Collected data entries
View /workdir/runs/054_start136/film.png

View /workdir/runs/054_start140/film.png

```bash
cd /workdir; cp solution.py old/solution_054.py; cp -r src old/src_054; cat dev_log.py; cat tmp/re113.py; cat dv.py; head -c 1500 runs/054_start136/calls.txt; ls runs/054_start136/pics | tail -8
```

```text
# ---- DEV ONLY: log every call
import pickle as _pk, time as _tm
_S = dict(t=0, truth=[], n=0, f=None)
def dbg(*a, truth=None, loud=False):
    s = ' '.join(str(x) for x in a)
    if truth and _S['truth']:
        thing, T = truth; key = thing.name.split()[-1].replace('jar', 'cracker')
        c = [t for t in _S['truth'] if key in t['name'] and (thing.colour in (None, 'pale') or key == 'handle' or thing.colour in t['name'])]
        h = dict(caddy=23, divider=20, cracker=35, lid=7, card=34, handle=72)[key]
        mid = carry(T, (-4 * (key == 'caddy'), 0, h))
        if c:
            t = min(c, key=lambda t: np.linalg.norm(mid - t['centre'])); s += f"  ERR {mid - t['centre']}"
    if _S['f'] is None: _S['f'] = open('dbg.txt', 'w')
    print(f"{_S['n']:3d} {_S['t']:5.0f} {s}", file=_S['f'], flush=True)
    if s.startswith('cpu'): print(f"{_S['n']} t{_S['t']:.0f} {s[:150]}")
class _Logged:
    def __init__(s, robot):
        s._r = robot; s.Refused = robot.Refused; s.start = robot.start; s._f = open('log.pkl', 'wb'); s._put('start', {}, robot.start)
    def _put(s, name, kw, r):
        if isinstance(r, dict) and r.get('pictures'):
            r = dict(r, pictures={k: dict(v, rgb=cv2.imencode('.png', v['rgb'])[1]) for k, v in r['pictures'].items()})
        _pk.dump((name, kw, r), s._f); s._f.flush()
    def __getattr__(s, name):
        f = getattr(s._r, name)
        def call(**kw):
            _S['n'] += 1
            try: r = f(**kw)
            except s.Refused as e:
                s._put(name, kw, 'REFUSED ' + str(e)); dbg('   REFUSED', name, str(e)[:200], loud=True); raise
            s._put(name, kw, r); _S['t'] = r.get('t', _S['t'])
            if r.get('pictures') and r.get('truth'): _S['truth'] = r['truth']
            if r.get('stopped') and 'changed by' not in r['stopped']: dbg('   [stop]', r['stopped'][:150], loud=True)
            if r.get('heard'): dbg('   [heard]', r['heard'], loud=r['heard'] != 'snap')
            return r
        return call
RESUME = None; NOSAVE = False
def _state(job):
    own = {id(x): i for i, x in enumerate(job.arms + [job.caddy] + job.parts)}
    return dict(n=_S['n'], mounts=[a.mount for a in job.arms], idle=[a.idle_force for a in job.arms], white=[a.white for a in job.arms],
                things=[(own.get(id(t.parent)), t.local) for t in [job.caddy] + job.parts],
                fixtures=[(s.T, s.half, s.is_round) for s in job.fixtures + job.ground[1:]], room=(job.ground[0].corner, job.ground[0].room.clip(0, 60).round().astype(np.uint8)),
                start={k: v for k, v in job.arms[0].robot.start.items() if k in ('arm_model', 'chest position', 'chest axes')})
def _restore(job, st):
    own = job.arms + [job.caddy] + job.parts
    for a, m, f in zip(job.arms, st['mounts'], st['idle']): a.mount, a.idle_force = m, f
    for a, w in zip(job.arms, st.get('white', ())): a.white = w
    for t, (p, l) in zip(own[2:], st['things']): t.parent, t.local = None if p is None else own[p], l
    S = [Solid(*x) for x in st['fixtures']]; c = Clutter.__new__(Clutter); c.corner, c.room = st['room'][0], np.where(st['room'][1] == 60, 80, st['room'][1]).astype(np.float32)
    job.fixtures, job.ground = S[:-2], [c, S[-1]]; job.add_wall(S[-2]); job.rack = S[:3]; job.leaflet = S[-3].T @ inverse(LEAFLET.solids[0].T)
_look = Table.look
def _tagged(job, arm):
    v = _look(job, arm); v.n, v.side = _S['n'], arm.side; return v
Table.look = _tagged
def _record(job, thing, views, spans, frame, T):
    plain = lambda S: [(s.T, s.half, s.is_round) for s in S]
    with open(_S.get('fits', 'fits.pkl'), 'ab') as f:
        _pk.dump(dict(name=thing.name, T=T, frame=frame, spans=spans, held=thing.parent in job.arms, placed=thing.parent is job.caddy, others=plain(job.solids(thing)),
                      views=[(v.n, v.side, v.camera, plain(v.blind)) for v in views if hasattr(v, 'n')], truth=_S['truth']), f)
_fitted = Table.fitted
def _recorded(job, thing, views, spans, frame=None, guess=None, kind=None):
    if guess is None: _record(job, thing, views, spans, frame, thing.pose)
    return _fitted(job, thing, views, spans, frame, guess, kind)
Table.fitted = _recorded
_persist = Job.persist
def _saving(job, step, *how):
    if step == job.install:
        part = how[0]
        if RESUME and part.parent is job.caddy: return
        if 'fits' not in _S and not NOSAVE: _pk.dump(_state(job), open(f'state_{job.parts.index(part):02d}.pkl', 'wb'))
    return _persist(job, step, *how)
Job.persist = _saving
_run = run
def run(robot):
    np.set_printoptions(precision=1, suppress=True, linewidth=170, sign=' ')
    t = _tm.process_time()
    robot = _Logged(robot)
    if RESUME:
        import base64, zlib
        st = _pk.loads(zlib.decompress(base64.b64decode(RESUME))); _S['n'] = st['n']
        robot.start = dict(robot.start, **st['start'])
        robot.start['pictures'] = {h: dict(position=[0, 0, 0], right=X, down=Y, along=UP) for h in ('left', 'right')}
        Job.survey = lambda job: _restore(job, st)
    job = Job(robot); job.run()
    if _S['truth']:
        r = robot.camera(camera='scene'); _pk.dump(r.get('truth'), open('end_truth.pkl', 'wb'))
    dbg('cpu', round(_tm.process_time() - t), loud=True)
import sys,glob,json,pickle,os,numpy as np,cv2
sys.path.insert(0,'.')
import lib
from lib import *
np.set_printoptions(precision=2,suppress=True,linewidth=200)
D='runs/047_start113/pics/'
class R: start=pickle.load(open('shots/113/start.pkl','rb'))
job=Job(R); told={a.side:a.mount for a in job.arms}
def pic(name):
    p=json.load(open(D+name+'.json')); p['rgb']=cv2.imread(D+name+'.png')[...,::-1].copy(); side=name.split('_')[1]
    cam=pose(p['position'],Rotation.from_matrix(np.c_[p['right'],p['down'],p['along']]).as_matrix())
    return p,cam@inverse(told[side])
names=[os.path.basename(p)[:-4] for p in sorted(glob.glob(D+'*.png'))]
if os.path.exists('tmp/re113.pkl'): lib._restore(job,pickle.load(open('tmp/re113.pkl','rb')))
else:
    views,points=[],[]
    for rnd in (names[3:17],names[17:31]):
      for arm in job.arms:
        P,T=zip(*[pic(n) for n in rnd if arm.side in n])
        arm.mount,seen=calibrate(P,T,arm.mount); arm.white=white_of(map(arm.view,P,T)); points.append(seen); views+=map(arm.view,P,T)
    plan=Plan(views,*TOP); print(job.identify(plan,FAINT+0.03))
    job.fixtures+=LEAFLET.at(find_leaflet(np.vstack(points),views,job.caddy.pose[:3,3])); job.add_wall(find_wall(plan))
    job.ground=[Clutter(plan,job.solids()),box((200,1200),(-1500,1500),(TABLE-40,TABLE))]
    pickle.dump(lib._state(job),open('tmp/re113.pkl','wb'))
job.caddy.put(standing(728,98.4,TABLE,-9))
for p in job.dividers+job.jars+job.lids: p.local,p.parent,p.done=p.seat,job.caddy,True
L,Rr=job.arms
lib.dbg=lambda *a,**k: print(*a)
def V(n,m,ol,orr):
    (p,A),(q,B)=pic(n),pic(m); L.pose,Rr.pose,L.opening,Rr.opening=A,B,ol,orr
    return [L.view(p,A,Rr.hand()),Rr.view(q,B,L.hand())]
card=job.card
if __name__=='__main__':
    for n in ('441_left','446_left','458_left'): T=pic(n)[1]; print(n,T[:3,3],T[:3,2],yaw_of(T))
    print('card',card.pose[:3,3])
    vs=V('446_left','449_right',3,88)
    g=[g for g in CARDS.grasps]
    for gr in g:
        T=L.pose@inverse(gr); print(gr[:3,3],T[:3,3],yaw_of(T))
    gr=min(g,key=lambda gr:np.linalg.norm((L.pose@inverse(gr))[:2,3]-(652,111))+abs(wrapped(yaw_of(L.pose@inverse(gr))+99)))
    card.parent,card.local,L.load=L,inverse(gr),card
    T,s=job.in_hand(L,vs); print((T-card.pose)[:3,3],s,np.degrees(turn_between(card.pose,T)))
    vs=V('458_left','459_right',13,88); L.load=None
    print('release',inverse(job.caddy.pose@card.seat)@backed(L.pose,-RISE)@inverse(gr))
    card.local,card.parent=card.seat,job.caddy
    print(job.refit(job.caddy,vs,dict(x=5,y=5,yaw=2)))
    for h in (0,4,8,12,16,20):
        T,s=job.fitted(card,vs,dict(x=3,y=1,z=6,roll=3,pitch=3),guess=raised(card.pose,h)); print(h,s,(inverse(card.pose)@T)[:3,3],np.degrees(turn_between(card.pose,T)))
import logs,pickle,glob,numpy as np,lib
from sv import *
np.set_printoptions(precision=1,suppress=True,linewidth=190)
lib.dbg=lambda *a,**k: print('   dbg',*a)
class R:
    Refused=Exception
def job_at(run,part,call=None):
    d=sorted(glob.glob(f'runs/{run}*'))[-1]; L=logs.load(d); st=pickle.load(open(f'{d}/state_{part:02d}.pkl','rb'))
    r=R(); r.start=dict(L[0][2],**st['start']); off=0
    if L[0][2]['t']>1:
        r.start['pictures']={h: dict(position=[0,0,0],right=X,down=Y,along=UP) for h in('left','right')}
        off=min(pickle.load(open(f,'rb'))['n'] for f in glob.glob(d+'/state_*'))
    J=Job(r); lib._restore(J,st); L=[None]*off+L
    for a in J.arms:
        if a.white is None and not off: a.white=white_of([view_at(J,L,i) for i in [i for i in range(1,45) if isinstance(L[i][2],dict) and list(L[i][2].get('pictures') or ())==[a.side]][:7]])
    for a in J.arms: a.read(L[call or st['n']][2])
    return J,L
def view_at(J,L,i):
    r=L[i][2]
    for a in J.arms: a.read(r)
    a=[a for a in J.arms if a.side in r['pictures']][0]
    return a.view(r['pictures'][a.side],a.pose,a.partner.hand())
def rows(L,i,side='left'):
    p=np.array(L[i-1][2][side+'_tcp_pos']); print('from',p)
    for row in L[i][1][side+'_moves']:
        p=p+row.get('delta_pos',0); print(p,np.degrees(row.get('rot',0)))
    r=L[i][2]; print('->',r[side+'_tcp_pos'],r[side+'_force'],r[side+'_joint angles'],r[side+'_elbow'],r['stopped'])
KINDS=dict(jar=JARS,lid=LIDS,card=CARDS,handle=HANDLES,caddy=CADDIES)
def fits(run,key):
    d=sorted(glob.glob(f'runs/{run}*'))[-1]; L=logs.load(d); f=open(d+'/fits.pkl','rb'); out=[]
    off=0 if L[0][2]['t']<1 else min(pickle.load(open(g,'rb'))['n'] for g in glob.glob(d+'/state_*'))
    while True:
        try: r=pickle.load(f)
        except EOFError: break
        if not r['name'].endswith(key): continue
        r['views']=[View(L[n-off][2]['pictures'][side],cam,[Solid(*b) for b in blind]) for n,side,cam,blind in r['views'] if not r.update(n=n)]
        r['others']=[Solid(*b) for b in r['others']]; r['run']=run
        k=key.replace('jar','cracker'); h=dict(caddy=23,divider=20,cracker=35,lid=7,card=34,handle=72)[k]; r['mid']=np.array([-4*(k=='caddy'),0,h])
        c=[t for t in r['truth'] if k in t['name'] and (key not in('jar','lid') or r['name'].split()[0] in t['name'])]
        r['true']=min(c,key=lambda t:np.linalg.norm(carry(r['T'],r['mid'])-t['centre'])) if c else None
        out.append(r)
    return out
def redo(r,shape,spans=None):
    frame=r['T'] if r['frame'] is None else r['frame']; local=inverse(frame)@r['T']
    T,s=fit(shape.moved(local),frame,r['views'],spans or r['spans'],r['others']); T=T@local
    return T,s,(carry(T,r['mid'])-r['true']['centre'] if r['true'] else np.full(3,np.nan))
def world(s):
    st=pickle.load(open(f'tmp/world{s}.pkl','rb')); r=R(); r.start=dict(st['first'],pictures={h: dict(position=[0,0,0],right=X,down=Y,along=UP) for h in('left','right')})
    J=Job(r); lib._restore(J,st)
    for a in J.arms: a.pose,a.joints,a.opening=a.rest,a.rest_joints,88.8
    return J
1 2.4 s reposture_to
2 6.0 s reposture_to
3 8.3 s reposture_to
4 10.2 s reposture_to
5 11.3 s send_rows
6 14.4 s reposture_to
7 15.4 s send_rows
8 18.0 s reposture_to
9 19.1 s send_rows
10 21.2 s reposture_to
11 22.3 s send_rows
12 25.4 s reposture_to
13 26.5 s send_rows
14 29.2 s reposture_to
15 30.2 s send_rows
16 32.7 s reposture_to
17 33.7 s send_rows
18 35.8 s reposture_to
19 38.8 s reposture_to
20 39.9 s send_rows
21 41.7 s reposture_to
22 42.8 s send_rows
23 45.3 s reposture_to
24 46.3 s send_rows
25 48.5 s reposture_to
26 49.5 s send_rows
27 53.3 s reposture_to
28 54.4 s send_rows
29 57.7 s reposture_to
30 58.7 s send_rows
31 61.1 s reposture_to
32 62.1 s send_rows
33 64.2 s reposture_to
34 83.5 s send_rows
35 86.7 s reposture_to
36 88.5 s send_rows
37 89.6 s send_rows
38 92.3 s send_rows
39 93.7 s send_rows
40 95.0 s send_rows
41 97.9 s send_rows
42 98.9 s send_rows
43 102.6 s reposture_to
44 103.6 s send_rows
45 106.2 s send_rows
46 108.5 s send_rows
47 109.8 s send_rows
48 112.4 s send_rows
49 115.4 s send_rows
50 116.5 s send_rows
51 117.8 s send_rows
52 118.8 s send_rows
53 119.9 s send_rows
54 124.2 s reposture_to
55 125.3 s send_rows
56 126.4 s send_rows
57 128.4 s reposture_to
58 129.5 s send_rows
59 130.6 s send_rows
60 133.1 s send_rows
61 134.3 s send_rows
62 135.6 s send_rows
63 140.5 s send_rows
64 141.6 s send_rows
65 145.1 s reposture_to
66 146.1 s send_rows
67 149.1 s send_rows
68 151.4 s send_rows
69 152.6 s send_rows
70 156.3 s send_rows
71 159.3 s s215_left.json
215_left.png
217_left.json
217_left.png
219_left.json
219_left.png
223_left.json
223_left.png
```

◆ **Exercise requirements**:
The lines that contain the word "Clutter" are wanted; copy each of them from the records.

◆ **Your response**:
    S = [Solid(*x) for x in st['fixtures']]; c = Clutter.__new__(Clutter); c.corner, c.room = st['room'][0], np.where(st['room'][1] == 60, 80, st['room'][1]).astype(np.float32)
    job.ground=[Clutter(plan,job.solids()),box((200,1200),(-1500,1500),(TABLE-40,TABLE))]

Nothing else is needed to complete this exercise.